I’ve always been very anti-war. It’s hard to come out of my background without being that way. I have close family members whom I have never met because of war. Knowing that makes it harder to write about war. My grandfather and uncle went off to camps in the Philippines and were never seen again. My mother has horrible stories about the kids who went missing and those that died.

When people write memoirs they have a sense of conquering their fears through their writing. But in writing Caprices, I had no sense of cathartic release. Instead, I felt like I unleashed demons. World War II was a horrible time – all war is horrible – but that horror is something everyone needs to be aware of. I tried to bring an emotional authenticity to a part of history that is not explored enough. And fiction can be very effective in capturing history.

The Japanese do not come off well in your book – their history during this time period is especially brutal.
I think it’s impossible to write about the Pacific Campaign without pointing out that the aggressor was the Japanese war machine. At the same time, we need to be sensitive about certain realities. People say ‘Oh, you wrote about the Pacific Campaign, then you must have written about U.S. concentration camps.’ But those were Americans with Japanese ancestors – which means we were turning against our own.
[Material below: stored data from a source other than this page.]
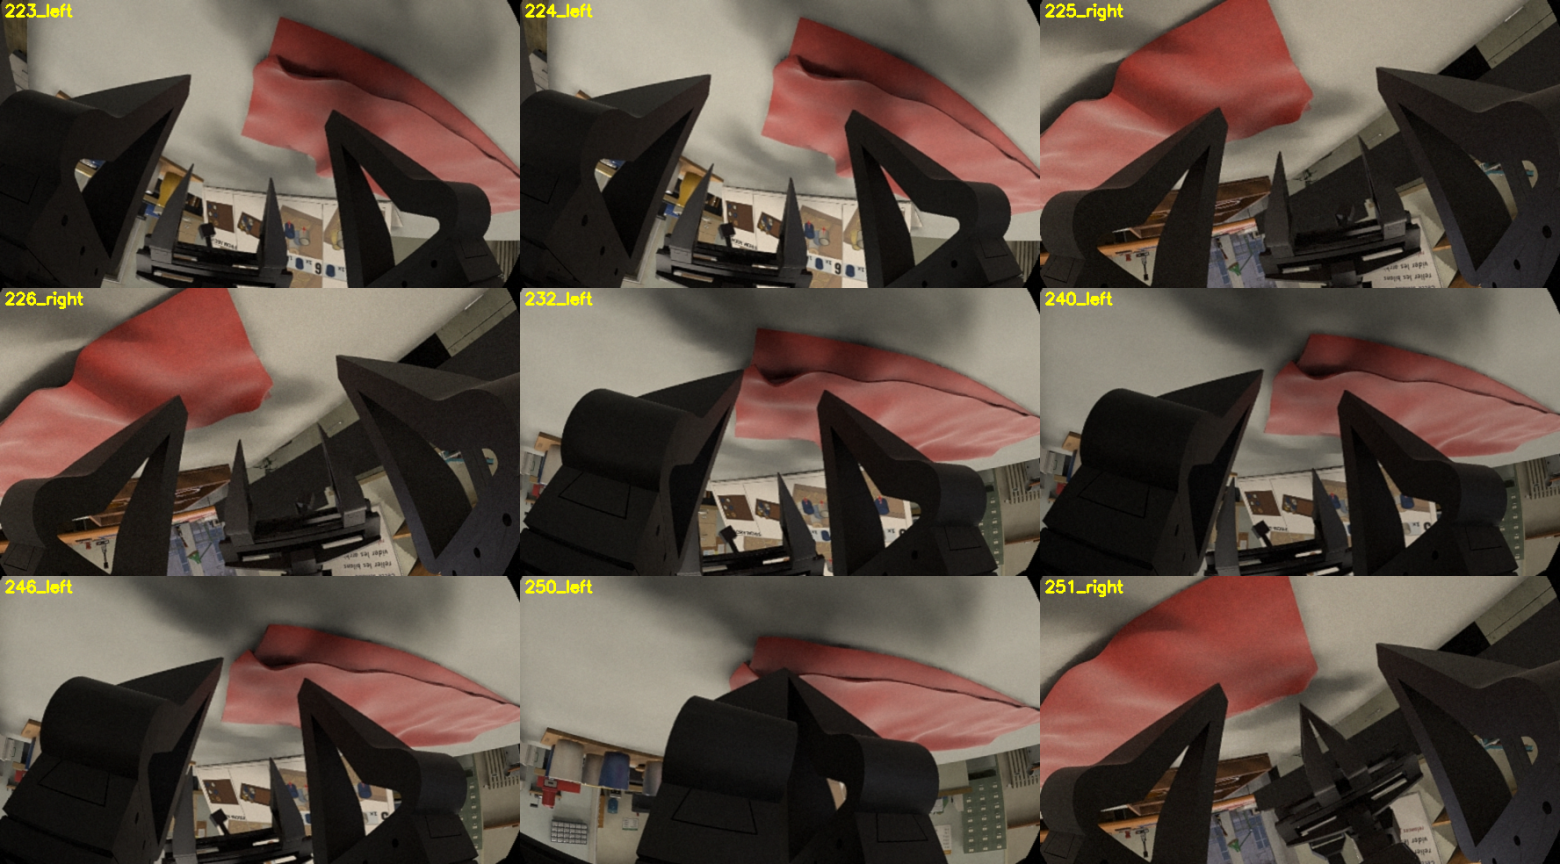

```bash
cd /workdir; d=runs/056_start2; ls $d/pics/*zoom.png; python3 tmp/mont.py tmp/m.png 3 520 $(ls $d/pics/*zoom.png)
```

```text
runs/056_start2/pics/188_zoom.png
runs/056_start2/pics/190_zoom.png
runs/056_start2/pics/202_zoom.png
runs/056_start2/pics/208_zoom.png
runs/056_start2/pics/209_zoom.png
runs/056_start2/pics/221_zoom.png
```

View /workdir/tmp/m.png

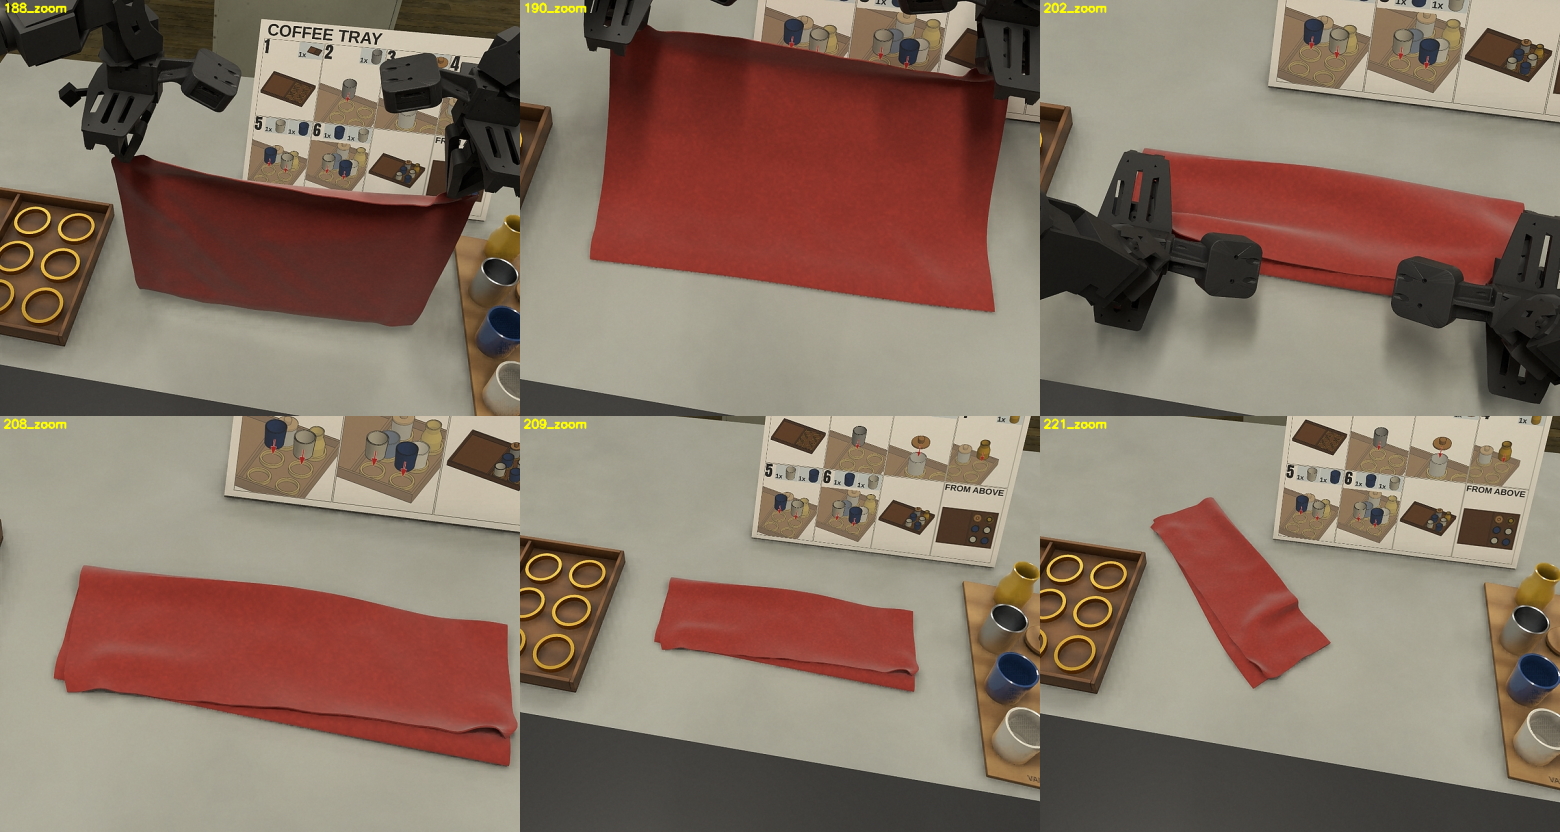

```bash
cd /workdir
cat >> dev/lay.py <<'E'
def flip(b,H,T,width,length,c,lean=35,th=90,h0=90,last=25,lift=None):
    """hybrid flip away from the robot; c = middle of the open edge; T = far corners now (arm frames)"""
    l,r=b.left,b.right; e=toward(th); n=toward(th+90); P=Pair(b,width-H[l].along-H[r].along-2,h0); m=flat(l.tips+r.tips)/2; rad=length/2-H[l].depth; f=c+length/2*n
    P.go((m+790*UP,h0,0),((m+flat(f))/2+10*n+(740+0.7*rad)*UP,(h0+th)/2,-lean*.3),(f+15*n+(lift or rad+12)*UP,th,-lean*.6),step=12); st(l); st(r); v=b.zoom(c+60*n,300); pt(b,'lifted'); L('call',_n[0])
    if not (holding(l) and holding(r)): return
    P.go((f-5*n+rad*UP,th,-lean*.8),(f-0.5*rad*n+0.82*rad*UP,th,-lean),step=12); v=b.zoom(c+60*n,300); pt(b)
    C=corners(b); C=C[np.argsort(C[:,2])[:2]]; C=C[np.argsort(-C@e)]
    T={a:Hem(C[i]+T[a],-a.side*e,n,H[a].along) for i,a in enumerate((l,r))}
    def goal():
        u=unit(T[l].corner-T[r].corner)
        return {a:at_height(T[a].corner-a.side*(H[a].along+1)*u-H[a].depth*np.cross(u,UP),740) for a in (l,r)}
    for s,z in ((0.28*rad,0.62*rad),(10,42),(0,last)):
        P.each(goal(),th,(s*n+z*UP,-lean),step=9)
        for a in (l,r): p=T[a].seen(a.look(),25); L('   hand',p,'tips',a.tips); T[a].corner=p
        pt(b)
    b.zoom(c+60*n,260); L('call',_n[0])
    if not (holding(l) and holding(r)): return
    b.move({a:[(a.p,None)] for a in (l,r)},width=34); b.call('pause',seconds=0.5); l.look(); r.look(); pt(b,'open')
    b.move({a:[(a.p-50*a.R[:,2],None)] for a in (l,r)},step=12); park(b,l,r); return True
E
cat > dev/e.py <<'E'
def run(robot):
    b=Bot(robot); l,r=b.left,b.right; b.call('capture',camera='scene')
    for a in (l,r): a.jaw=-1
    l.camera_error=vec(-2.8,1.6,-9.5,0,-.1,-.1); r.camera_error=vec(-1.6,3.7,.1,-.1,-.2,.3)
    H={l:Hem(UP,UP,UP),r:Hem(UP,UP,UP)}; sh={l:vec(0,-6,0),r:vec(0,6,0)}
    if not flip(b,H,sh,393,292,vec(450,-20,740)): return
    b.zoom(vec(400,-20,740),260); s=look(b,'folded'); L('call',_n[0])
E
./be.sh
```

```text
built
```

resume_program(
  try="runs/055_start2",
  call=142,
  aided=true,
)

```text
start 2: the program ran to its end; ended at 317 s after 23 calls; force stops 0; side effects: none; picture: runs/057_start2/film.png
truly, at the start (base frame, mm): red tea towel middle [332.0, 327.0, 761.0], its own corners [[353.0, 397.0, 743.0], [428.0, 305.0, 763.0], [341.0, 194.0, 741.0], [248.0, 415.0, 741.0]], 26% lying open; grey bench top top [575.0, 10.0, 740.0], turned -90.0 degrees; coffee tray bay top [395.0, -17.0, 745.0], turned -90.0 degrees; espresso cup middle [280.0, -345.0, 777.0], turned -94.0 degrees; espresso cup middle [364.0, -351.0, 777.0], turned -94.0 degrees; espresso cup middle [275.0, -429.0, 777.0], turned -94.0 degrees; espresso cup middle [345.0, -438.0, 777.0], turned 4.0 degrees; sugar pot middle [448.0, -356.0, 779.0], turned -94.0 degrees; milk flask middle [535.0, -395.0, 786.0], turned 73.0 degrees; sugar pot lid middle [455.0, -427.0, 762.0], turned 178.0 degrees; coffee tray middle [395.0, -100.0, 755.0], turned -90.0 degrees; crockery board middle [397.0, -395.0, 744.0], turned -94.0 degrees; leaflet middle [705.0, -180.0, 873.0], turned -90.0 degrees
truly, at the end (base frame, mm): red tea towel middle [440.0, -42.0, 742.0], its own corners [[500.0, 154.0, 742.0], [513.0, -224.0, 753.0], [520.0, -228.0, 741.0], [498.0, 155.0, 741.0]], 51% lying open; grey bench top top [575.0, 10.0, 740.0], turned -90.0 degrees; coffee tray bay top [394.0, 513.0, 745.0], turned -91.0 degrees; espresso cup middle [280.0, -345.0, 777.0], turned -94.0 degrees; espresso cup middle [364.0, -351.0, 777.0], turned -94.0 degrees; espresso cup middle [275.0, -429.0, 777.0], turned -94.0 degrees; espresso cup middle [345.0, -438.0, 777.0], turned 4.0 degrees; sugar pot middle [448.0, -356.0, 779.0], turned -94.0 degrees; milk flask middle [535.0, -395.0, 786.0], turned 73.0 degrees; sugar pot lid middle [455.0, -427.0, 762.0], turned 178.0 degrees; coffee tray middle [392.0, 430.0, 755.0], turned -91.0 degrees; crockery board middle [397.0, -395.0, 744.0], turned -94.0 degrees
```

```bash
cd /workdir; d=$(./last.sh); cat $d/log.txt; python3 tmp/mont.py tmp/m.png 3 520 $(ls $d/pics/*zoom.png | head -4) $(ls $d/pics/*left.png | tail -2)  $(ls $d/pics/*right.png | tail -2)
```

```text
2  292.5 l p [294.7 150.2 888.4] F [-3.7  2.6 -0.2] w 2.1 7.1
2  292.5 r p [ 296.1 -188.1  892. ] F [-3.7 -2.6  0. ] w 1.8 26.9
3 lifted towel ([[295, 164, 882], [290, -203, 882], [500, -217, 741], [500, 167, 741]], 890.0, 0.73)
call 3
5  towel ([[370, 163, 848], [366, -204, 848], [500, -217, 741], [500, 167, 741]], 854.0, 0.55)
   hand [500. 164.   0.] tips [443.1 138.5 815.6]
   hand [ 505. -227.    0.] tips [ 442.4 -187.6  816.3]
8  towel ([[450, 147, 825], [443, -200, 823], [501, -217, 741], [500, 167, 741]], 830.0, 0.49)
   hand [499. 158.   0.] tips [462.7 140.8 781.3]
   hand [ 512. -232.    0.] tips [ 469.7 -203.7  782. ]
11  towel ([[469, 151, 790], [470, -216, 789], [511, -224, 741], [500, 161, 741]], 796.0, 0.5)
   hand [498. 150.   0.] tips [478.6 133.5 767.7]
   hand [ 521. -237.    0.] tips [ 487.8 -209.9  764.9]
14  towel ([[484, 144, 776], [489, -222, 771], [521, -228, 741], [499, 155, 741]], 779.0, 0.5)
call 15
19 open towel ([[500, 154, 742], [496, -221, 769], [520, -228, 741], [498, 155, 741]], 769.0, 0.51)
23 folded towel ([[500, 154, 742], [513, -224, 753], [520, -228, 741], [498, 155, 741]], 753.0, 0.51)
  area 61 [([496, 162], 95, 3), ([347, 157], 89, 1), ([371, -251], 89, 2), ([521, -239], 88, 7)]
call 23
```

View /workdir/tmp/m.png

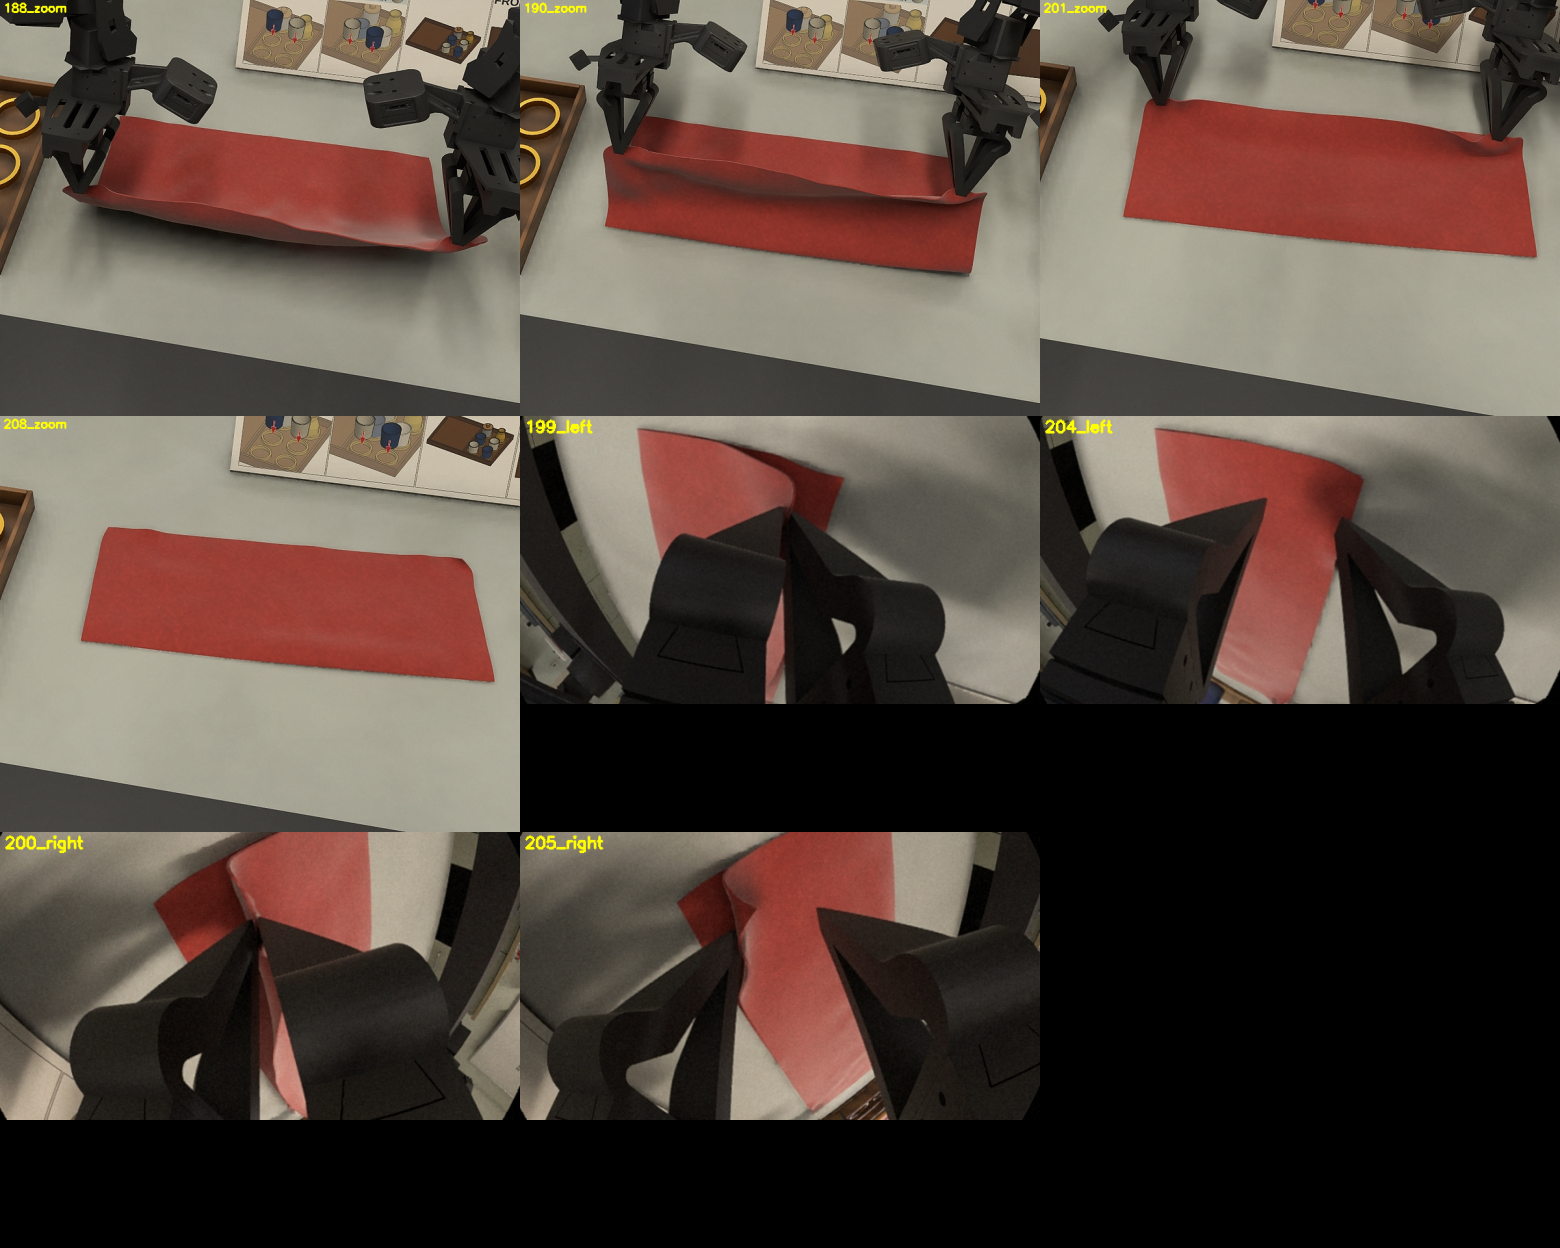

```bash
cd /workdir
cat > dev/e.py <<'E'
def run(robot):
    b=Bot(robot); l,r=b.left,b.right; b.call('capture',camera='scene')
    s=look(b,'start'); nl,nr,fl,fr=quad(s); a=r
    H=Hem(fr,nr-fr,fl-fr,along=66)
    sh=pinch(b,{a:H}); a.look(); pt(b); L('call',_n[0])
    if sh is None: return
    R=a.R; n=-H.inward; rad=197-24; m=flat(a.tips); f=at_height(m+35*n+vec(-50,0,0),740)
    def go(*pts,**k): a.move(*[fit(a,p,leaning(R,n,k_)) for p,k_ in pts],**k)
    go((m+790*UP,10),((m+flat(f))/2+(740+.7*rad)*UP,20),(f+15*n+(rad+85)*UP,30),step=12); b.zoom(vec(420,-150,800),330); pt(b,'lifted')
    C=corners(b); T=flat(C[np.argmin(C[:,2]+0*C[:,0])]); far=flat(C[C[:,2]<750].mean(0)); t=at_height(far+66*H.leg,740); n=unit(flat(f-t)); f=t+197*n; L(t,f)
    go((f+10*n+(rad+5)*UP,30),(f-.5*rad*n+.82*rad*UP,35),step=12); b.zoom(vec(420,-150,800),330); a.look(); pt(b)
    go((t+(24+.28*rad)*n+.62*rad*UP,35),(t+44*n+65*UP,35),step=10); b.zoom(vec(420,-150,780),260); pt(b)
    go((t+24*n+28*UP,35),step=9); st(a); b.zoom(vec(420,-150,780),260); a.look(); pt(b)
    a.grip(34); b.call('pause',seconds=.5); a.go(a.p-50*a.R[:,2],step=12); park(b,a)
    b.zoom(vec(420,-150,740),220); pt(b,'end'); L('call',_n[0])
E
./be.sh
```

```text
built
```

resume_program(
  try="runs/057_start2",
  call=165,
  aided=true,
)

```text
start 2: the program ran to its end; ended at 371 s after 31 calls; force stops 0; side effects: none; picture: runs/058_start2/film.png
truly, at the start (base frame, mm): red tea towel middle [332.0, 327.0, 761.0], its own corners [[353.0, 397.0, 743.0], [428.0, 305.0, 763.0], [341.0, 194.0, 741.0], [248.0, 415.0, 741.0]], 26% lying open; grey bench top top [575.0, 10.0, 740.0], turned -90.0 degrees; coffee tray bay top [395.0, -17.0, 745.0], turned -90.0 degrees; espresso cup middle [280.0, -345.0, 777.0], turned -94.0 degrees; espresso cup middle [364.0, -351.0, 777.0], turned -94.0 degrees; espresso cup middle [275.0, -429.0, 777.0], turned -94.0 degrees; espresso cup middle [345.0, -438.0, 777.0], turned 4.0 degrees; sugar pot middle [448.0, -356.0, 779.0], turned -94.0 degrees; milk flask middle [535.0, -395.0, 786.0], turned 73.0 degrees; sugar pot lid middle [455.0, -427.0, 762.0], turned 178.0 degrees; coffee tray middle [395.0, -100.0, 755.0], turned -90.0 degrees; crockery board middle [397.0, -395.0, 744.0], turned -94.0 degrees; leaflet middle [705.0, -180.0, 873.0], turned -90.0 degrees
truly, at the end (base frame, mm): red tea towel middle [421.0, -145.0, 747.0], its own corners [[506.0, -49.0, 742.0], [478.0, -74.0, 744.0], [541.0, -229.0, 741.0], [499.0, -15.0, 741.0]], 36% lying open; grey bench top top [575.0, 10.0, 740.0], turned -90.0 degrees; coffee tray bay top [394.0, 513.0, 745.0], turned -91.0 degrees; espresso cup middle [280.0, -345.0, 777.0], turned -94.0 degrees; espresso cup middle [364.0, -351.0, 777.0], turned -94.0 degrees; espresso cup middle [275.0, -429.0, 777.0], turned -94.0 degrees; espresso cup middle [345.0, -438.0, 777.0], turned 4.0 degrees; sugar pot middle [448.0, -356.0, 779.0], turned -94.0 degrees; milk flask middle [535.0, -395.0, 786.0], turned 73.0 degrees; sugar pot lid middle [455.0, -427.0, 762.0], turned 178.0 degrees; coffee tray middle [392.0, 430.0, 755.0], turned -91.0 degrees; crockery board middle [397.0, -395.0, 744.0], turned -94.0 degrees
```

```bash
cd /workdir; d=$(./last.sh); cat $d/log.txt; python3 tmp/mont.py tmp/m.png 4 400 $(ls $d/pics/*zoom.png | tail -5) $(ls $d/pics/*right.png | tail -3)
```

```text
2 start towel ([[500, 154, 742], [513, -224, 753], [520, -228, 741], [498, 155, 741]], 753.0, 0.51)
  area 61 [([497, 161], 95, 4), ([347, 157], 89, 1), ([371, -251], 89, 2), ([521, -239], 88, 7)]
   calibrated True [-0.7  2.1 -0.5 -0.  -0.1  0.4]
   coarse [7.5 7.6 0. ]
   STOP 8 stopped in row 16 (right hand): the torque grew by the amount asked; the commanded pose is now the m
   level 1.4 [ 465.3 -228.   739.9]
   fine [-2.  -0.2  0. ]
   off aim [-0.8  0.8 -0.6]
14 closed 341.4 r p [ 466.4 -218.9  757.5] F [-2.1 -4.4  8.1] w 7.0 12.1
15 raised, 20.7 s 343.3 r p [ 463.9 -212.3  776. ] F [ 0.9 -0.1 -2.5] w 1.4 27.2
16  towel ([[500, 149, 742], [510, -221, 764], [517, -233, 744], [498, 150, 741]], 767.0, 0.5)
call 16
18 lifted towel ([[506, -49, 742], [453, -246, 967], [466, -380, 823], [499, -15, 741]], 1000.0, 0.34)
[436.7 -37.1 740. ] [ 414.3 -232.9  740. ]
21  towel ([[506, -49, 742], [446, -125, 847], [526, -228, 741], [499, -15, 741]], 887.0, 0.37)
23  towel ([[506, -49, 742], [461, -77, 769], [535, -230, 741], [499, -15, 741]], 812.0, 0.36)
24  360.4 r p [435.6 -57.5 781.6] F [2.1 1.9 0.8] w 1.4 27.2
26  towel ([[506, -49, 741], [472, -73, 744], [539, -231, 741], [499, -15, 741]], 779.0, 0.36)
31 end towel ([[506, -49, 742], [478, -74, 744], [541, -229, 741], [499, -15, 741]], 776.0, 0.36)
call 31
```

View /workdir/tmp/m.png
So I make my three leaps: ‘You’re one of those people who thinks the United States is only a white country.’

What I’m writing about is a history of brutal occupation of numerous Asian countries, and the atrocities committed there by the Japanese. To overlook the fact the aggressors were Japanese and spin that into some sort of Asian brotherhood would be pandering to the idea that the Asian face is seen as docile in the West. I’m writing situation by situation, about specific people who fill these roles. I’m not writing about the Japanese civilian. There’s a story in the book about two Japanese soldiers who try desperately to build a life in the Philippines after the war. I also end the whole book looking at the tragedy of Hiroshima and Nagasaki – that was intentional. War is a tide: It goes one way and then the other. It must stop somehow. People accept war as force of nature, but it’s not.

What’s next for you?
I have a new book out on submission right now: A Carnivore’s Inquiry is a novel that looks at cannibalism, art, literature and exploration. I’m also finishing up at Andover [the prep school where Murray has been writer-in-residence] and will start teaching at the University of Massachusetts at Andover this fall.

Author interview: “Living with War: PEN/Faulkner Winner Sabina Murray,” AsianWeek, May 23, 2003

Tidbit: The inventive Sabina Murray, together with the wonderful Jessica Hagedorn and Helen Zia, was a guest for the Smithsonian Asian Pacific American Program’s “Contemporary Asian American Writers” public program on September 29, 2004.